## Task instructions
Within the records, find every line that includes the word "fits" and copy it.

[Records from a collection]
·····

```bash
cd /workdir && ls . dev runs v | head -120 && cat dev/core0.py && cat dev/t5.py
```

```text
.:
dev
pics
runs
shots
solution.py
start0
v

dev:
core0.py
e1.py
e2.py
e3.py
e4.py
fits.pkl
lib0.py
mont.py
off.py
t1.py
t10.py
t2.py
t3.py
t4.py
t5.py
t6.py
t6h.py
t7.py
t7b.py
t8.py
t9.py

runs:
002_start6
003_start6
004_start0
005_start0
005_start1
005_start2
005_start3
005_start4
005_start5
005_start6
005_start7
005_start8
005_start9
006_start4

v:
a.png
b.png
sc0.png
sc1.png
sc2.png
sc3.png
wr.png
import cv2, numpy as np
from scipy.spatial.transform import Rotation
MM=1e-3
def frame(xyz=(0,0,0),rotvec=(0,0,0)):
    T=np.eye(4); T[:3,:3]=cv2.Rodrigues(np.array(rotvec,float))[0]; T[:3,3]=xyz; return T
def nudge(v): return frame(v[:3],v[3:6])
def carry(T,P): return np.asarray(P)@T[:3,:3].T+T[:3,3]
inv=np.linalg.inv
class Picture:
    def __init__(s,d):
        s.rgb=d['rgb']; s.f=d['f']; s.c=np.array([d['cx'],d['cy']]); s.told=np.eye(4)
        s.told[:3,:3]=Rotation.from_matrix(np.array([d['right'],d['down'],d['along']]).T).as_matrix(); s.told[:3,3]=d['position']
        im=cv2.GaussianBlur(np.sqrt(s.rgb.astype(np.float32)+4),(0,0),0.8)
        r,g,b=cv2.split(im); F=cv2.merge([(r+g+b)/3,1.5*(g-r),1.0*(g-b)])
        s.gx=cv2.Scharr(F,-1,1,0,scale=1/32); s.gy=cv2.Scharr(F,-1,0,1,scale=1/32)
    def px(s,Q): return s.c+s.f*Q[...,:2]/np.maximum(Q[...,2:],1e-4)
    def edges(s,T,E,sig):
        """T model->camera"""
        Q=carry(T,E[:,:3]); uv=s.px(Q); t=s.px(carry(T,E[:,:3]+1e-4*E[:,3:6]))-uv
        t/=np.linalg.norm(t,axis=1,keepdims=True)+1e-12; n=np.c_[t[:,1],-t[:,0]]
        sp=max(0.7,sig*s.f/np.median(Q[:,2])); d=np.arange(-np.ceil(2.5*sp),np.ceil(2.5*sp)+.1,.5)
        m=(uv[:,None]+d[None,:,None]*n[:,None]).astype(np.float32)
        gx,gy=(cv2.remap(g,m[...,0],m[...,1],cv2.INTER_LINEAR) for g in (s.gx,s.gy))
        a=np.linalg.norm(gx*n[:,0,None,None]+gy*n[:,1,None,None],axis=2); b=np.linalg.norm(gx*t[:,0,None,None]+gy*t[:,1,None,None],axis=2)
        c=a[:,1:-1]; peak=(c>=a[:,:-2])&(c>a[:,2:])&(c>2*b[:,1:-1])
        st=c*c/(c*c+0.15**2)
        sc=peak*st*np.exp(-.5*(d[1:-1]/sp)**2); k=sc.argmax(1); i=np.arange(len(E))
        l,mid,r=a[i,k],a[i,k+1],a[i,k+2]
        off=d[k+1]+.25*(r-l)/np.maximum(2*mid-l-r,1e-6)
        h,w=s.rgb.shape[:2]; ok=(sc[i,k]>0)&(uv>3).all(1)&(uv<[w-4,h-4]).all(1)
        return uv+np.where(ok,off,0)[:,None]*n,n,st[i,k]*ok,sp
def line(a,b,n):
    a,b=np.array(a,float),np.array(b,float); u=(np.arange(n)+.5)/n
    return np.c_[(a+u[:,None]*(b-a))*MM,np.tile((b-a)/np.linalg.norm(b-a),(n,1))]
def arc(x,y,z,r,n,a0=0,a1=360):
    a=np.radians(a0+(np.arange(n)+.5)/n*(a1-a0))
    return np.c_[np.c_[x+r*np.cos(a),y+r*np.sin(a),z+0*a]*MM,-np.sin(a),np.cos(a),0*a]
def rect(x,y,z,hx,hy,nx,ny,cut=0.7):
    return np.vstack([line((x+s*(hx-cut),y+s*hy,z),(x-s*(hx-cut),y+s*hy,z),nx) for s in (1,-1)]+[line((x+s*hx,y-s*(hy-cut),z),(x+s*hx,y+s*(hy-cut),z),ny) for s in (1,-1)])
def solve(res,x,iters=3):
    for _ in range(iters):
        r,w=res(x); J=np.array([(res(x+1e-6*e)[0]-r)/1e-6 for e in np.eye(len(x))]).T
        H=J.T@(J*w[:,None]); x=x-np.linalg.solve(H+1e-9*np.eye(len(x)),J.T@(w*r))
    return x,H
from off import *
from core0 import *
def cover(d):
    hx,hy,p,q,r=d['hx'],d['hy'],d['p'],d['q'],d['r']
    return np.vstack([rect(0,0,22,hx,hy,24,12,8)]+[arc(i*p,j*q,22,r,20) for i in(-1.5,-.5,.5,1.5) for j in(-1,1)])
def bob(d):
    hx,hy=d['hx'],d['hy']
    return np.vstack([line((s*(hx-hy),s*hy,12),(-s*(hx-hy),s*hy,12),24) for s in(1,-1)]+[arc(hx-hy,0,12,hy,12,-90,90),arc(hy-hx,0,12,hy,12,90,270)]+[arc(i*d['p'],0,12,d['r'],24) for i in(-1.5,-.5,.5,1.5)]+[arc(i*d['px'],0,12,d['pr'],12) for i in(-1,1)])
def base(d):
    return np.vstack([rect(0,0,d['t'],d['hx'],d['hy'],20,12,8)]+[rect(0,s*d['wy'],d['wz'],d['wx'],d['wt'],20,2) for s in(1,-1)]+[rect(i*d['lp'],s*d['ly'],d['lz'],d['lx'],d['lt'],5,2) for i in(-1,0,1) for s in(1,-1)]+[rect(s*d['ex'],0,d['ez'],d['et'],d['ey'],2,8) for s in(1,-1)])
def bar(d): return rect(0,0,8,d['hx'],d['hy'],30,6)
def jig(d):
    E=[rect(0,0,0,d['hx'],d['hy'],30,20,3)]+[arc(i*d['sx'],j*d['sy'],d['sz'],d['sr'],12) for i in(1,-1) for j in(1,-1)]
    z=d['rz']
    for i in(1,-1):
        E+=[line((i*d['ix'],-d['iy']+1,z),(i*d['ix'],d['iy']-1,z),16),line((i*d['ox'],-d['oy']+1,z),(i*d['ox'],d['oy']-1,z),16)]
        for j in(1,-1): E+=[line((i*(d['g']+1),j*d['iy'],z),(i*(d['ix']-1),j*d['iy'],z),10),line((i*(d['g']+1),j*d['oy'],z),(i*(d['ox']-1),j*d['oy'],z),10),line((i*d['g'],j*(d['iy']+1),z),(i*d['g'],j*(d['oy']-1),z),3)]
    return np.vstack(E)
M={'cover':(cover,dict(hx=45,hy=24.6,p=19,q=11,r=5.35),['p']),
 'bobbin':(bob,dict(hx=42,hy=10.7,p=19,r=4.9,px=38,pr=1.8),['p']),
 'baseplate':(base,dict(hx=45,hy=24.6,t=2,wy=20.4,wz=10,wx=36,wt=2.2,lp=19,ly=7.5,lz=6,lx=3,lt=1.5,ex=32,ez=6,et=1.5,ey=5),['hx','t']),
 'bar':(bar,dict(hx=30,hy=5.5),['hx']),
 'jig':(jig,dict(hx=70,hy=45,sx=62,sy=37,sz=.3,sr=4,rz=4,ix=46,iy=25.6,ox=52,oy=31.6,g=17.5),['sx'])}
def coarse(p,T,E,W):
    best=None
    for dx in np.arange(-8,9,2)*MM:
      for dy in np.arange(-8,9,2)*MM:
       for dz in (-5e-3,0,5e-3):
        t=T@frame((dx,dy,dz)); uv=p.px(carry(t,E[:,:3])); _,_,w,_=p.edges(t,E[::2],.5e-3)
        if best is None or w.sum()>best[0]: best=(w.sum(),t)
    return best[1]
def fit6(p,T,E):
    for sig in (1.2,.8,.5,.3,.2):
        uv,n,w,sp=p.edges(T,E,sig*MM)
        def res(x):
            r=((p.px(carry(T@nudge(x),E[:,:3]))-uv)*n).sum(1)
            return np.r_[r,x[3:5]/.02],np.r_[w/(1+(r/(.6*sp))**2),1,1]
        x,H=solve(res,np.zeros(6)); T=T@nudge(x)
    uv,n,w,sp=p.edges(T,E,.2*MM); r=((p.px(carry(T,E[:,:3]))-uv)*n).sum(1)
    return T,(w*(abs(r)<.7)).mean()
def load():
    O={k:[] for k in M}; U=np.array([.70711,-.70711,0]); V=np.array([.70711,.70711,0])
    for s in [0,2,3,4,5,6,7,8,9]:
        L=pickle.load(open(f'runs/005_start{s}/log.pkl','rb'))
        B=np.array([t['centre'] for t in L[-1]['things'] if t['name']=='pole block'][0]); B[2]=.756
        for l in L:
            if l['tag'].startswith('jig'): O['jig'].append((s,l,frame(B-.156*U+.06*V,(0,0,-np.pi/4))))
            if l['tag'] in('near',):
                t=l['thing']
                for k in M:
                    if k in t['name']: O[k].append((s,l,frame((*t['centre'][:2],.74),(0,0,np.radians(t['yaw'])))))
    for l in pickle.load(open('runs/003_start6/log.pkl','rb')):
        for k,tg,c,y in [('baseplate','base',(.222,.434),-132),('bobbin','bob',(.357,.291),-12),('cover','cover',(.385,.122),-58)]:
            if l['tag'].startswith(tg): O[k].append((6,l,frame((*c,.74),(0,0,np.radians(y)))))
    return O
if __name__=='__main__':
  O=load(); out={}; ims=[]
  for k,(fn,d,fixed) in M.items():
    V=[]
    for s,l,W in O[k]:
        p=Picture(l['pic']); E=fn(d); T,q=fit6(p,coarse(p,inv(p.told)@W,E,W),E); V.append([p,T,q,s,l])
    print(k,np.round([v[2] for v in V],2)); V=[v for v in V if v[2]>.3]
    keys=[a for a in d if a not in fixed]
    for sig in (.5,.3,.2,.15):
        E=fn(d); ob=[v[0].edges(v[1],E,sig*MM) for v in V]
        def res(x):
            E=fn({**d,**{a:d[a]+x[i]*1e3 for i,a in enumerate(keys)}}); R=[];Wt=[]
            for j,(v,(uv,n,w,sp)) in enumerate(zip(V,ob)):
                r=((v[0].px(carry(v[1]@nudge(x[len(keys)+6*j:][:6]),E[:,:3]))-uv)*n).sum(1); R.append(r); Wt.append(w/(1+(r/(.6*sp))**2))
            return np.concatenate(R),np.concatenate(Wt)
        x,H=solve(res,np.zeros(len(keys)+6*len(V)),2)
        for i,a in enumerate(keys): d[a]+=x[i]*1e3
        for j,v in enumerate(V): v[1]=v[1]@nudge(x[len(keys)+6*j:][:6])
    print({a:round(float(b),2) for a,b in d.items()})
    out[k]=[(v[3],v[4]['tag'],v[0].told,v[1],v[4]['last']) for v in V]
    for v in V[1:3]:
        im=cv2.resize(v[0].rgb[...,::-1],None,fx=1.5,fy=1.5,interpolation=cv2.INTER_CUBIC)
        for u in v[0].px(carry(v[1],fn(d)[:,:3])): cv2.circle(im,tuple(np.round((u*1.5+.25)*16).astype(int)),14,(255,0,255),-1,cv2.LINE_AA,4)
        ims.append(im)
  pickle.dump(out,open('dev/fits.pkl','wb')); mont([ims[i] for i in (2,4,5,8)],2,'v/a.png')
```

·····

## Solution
fits.pkl
  pickle.dump(out,open('dev/fits.pkl','wb')); mont([ims[i] for i in (2,4,5,8)],2,'v/a.png')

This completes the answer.